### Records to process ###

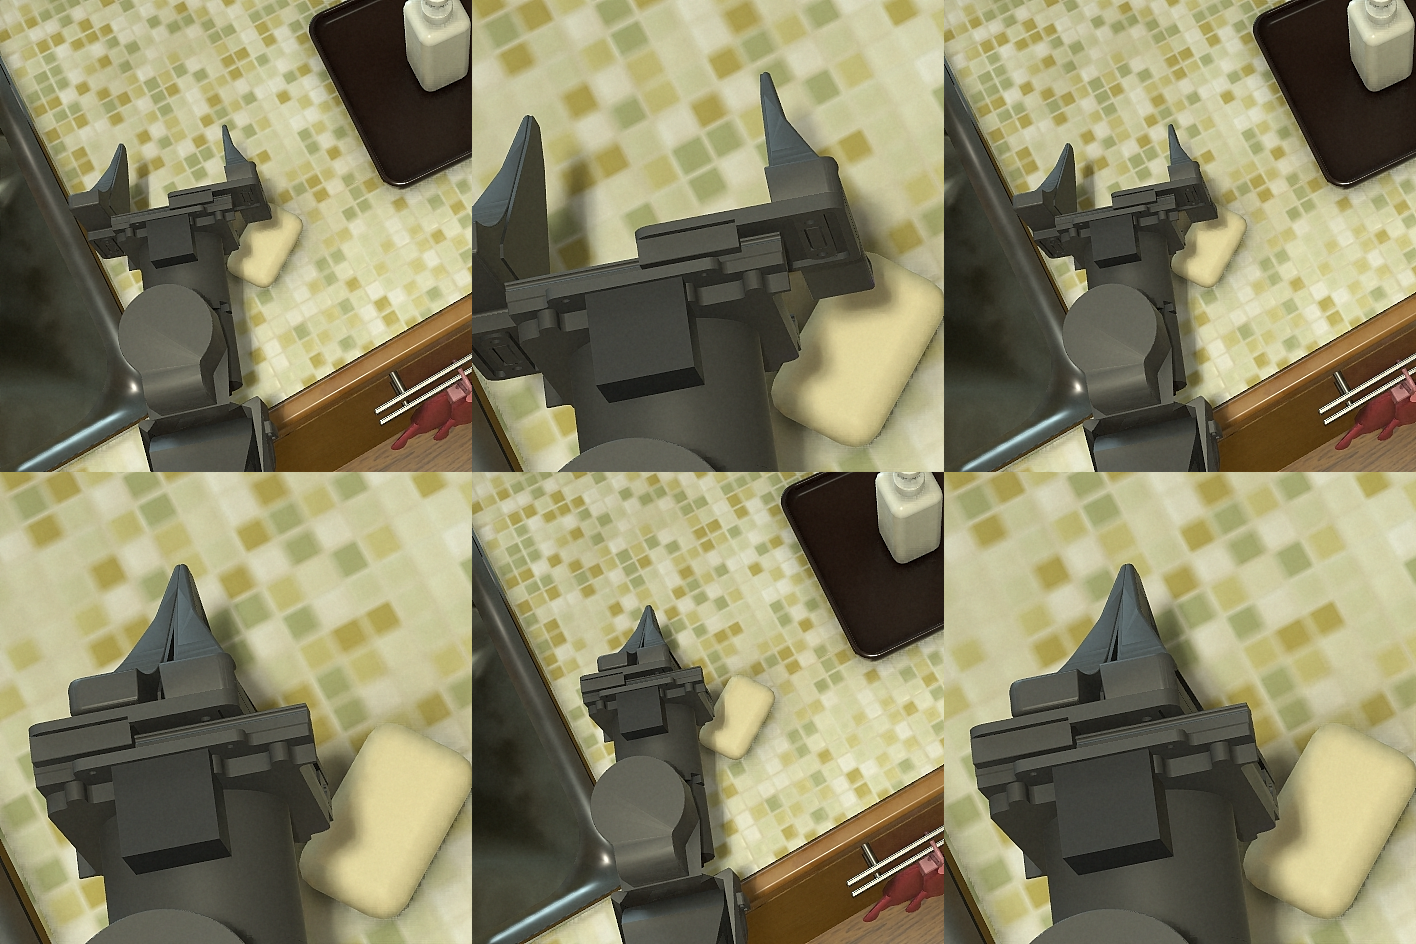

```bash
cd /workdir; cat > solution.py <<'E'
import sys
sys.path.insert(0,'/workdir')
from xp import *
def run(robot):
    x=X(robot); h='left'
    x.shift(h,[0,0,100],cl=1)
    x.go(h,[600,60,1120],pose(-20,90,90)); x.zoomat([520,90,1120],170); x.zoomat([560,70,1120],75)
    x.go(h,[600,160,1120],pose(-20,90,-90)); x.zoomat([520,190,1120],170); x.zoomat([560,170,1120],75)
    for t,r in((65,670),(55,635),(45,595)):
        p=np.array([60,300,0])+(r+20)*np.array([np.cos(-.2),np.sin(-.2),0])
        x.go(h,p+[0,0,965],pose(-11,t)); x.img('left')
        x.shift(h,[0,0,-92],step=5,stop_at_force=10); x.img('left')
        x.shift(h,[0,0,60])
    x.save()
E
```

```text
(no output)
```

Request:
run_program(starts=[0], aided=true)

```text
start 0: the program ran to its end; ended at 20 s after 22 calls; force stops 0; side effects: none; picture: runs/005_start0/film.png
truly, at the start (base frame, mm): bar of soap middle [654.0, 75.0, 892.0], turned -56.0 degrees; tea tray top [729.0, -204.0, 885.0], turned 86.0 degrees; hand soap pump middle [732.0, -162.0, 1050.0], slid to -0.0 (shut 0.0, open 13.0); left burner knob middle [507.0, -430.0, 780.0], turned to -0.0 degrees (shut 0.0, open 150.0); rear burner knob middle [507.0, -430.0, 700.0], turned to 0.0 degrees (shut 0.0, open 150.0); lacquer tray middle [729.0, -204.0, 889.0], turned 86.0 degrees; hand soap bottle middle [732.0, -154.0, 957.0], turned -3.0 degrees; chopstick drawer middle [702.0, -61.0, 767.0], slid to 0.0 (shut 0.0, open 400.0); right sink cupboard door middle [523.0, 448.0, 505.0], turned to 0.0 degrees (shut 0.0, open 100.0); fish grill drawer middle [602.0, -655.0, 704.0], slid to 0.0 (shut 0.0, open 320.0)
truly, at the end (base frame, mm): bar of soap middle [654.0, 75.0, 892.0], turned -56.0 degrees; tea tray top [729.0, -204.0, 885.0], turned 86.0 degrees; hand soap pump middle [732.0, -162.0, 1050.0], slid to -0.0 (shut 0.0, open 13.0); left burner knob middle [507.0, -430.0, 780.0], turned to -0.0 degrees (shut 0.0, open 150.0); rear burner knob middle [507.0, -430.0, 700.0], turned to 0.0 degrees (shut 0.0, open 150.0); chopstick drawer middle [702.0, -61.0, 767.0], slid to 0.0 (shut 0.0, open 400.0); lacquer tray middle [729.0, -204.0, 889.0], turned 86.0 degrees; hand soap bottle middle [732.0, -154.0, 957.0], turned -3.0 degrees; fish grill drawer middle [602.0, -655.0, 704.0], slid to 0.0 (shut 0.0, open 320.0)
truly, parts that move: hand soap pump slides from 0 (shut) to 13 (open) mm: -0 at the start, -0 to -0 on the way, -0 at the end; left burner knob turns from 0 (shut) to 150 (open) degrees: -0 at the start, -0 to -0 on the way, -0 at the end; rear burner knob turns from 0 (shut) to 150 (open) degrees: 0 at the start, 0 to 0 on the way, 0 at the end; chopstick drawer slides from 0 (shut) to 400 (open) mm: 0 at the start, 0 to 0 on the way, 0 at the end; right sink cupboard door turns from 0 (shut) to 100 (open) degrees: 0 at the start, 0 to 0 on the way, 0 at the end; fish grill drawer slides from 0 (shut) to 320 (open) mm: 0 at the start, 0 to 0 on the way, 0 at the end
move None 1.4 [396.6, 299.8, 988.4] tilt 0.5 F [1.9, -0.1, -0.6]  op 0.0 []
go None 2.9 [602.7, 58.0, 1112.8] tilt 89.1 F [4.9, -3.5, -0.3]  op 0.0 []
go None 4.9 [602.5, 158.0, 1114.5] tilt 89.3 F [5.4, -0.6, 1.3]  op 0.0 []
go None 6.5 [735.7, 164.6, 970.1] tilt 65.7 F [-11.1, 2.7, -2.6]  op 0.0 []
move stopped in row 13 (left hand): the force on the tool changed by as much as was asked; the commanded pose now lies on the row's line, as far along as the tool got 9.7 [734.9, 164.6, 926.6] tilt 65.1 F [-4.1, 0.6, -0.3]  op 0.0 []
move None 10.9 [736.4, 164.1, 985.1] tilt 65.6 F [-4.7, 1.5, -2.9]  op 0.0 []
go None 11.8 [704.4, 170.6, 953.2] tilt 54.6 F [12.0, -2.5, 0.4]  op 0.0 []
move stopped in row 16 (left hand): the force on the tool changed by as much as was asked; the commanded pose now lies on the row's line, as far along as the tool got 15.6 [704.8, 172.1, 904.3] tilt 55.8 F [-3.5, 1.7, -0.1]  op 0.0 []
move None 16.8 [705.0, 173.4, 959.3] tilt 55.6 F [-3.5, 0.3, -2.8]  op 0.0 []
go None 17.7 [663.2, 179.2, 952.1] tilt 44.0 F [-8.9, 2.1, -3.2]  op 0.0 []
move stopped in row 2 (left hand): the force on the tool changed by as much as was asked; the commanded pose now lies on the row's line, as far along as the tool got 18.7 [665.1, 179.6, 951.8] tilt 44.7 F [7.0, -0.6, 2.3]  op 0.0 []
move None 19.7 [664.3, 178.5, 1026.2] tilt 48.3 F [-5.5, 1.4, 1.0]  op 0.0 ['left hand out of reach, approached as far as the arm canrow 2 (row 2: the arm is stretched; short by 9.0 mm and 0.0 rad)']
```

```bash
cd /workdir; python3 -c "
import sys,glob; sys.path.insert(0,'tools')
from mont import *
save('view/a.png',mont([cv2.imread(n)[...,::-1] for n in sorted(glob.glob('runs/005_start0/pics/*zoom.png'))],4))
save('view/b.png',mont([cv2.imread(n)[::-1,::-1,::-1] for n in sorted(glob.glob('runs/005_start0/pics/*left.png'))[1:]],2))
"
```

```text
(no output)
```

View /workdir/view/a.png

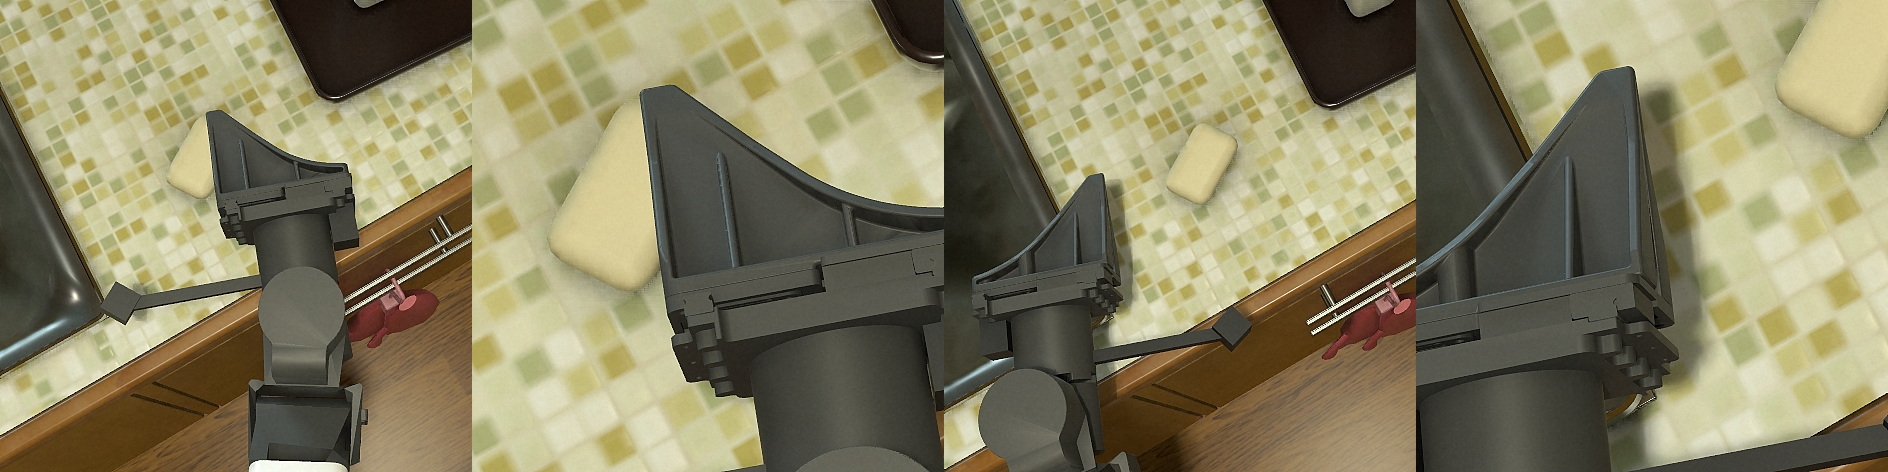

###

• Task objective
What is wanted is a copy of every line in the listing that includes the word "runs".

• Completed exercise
start 0: the program ran to its end; ended at 20 s after 22 calls; force stops 0; side effects: none; picture: runs/005_start0/film.png
save('view/a.png',mont([cv2.imread(n)[...,::-1] for n in sorted(glob.glob('runs/005_start0/pics/*zoom.png'))],4))
save('view/b.png',mont([cv2.imread(n)[::-1,::-1,::-1] for n in sorted(glob.glob('runs/005_start0/pics/*left.png'))[1:]],2))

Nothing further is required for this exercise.